By the time the band arrive for the evening’s entertainment, the photographer is nowhere to be seen and, as Max and I approach to say our goodbyes, we find David shouting into his mobile phone.
‘What d’you mean you
think
you’ve got food poisoning? You ate the same as everyone else!’ He pauses and then says, ‘Well, if you let me down this evening, you’ll be hearing from my solicitor.’
‘Problems?’ I ask, trying to resist giving way to schadenfreude.
‘Muppet photographer says he’s got food poisoning. Reckons he can’t stop throwing up. So now I’ve got to find someone else to take decent pictures of the dancing. I’m not flying in a ten-piece band from Cuba to end up with no proper record of it.’
David’s eyes are scanning the room as he speaks. Then he spots Max’s camera. ‘
Max
, my old mate—’
‘Sorry, David – I can’t.’ Max hides his pleasure well. ‘We’ve just come to say goodbye. Got to head for home now.’
‘Oh, that’s
right
. Our Molly can’t have a day off from saving the world from capitalists.’
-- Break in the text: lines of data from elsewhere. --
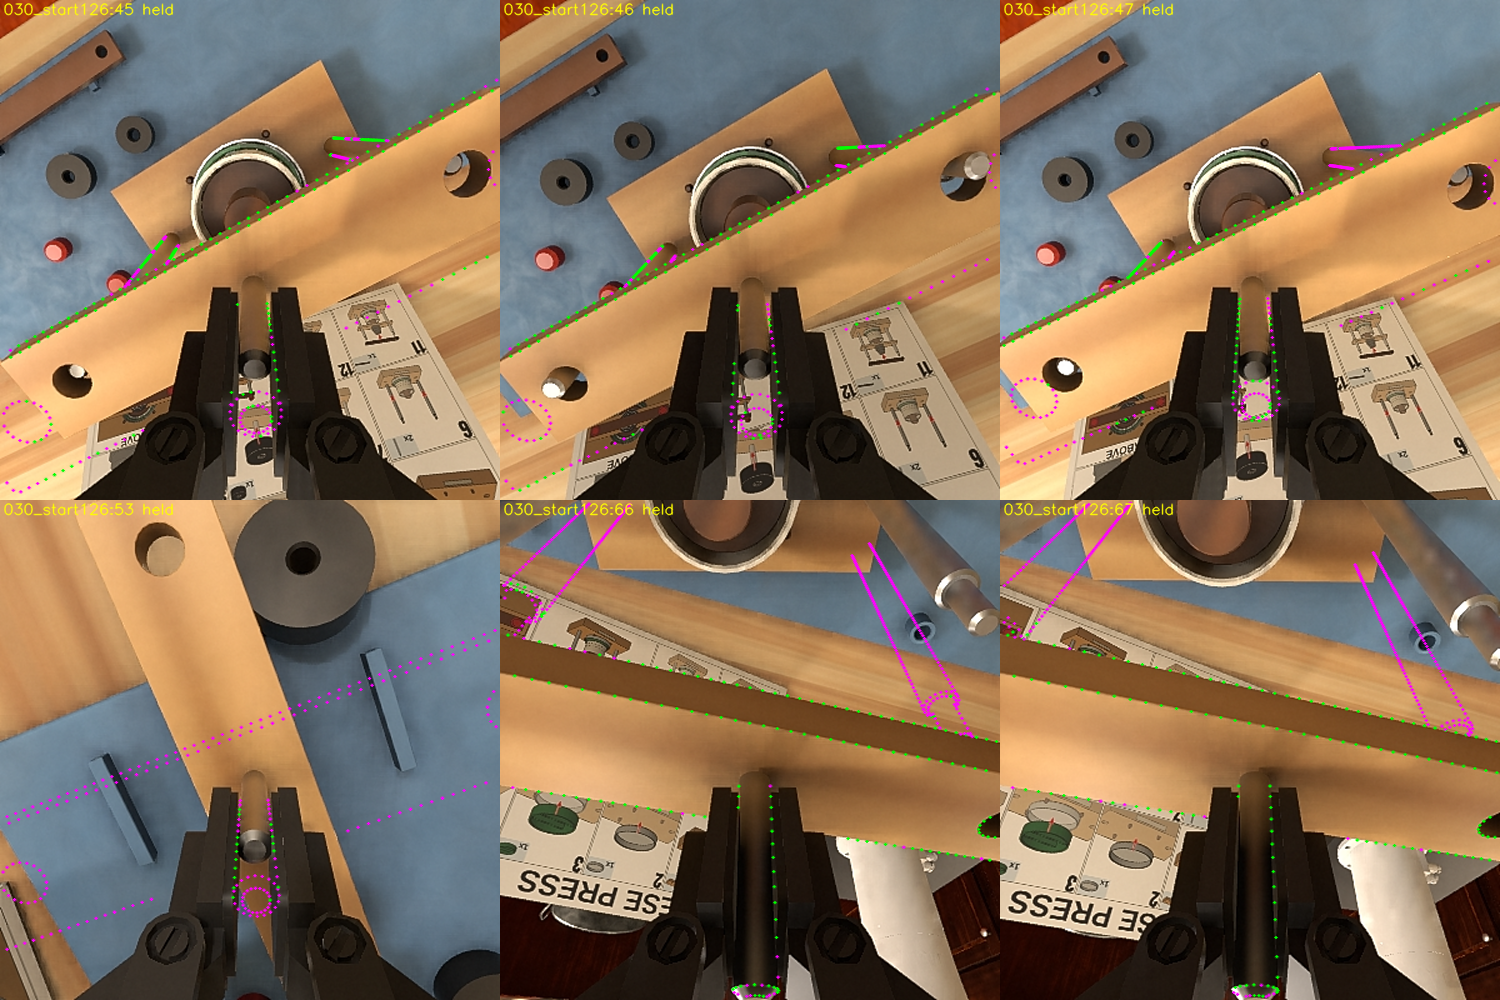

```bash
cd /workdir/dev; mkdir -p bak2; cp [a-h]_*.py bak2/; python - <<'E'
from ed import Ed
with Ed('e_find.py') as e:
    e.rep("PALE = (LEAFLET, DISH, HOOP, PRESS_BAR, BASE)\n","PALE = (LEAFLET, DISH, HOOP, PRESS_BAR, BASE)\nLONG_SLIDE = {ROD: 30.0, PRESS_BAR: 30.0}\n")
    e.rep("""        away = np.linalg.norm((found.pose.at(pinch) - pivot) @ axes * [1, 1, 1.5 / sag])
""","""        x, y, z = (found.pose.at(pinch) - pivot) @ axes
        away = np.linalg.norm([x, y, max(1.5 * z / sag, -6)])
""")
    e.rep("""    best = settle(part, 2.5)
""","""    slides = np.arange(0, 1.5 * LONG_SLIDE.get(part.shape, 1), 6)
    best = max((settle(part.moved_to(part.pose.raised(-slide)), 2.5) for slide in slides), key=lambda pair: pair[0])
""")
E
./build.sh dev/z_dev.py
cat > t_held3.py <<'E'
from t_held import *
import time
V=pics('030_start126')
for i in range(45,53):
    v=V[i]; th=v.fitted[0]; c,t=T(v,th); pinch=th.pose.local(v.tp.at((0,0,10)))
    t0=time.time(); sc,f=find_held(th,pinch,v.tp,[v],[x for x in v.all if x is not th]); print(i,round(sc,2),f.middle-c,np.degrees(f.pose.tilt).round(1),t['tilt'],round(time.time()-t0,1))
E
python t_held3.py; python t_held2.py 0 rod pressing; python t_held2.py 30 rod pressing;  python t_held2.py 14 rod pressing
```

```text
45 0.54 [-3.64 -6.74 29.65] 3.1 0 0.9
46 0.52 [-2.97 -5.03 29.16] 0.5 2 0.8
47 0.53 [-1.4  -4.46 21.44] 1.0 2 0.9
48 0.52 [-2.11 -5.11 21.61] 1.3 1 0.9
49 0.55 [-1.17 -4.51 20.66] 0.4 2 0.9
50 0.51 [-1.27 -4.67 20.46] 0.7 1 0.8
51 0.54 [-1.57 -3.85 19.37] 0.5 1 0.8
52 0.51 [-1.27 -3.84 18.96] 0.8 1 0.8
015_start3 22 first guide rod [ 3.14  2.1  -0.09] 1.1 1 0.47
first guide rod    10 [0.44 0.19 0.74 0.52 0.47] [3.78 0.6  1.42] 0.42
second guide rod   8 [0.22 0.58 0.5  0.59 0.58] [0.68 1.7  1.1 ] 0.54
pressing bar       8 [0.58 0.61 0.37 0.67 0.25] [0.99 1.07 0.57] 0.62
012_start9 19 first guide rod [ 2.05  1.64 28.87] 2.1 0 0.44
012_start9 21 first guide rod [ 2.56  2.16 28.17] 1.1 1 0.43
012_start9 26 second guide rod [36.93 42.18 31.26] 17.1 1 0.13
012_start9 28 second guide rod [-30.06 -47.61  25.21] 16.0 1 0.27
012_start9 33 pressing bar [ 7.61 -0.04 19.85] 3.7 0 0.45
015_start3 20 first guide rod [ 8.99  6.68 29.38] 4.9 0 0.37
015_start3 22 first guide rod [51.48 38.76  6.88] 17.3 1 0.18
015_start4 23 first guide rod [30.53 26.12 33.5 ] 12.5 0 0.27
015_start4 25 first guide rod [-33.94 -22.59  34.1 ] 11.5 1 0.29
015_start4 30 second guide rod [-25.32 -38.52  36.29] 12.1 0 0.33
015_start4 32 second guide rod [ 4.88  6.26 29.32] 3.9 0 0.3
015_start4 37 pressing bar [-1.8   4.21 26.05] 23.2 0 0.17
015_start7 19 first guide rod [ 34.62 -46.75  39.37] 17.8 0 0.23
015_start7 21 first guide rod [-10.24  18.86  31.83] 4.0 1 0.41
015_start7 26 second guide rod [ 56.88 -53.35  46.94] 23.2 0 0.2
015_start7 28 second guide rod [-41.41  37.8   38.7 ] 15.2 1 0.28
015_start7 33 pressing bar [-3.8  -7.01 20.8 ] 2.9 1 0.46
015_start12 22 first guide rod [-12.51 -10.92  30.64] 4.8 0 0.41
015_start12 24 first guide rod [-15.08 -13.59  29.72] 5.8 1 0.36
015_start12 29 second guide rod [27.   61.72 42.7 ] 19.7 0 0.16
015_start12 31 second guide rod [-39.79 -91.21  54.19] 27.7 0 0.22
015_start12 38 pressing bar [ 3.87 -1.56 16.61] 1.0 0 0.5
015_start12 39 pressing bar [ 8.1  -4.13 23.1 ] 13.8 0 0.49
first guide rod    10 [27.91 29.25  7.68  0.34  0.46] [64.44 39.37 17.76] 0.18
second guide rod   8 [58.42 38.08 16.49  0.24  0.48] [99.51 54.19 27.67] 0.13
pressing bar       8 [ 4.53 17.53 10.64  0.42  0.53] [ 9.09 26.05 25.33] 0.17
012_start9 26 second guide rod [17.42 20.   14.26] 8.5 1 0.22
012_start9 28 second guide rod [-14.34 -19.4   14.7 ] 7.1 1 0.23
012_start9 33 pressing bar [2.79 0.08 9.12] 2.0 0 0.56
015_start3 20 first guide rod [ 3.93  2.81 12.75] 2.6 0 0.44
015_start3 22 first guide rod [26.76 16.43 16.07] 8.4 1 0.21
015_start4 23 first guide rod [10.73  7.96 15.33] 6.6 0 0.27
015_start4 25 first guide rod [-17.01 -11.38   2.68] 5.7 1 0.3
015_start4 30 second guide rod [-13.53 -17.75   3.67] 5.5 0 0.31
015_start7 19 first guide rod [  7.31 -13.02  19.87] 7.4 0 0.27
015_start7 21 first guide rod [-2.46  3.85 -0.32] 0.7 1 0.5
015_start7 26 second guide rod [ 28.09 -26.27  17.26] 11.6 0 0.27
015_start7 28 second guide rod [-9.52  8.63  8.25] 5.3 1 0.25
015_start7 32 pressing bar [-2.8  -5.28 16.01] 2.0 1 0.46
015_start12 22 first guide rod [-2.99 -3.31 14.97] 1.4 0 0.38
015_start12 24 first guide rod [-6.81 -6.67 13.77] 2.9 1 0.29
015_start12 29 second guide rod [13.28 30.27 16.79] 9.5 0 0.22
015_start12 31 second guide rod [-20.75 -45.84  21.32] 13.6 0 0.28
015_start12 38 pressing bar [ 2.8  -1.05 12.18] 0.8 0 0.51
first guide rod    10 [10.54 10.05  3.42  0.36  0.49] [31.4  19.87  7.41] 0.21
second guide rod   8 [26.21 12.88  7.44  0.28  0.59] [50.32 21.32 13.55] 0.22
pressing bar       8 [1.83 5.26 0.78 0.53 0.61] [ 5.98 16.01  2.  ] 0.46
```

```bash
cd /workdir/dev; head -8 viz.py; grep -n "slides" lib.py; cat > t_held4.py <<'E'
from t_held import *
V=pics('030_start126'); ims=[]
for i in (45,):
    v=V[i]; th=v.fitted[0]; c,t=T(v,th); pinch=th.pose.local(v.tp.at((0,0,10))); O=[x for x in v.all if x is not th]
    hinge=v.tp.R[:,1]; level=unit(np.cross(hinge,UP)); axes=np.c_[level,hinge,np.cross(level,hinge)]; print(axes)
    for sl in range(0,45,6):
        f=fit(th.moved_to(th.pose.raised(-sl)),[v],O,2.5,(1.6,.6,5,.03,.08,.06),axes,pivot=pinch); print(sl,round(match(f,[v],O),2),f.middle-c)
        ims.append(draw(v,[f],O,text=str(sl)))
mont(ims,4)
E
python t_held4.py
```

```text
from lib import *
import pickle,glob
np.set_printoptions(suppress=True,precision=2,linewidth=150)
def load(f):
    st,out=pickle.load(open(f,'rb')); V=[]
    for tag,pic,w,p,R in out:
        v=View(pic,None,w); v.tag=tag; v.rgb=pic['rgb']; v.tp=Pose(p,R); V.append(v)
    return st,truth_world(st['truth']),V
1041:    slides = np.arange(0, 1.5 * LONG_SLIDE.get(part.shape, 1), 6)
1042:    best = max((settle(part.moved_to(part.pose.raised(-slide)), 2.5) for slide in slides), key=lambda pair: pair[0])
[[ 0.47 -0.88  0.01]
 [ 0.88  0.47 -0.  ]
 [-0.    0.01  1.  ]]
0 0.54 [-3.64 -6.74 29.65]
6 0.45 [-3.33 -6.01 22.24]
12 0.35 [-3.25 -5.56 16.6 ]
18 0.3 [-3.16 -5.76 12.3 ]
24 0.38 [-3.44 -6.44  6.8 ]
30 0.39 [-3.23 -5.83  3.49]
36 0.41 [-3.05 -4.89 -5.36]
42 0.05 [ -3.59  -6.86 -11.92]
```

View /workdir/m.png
I smile sweetly, and say, ‘Don’t worry. I’m sure one of your more financially astute guests will be happy to take on the job of photographer – for a fee.’
David laughs, so I forgive him. As usual. He
is
my oldest friend, after all – though I bet I’d have been much further up the table hierarchy if I’d married Johnny.
He
probably wouldn’t be seen dead here, though. David’s courier company is hardly global
,
even with a lowercase ‘G’.
Anyway, it doesn’t matter, does it? Not when I’m really looking forward to getting home, snuggling up to Max on the couch, and listening to him snore. I’m not cut out for a glittering social life.
MONDAY, 26 JULY
I’m quite glad to arrive at the office today as The Boss is back in London – or, rather, I
am
glad, until I get a call from the Jobcentre saying we may start getting complaints about lack of access to their building. They’ve been forced to temporarily close it to the public as Mr Meeeeurghn has kicked off again and sent them into lock-down mode. Something to do with being turned down for a payment from the Social Fund.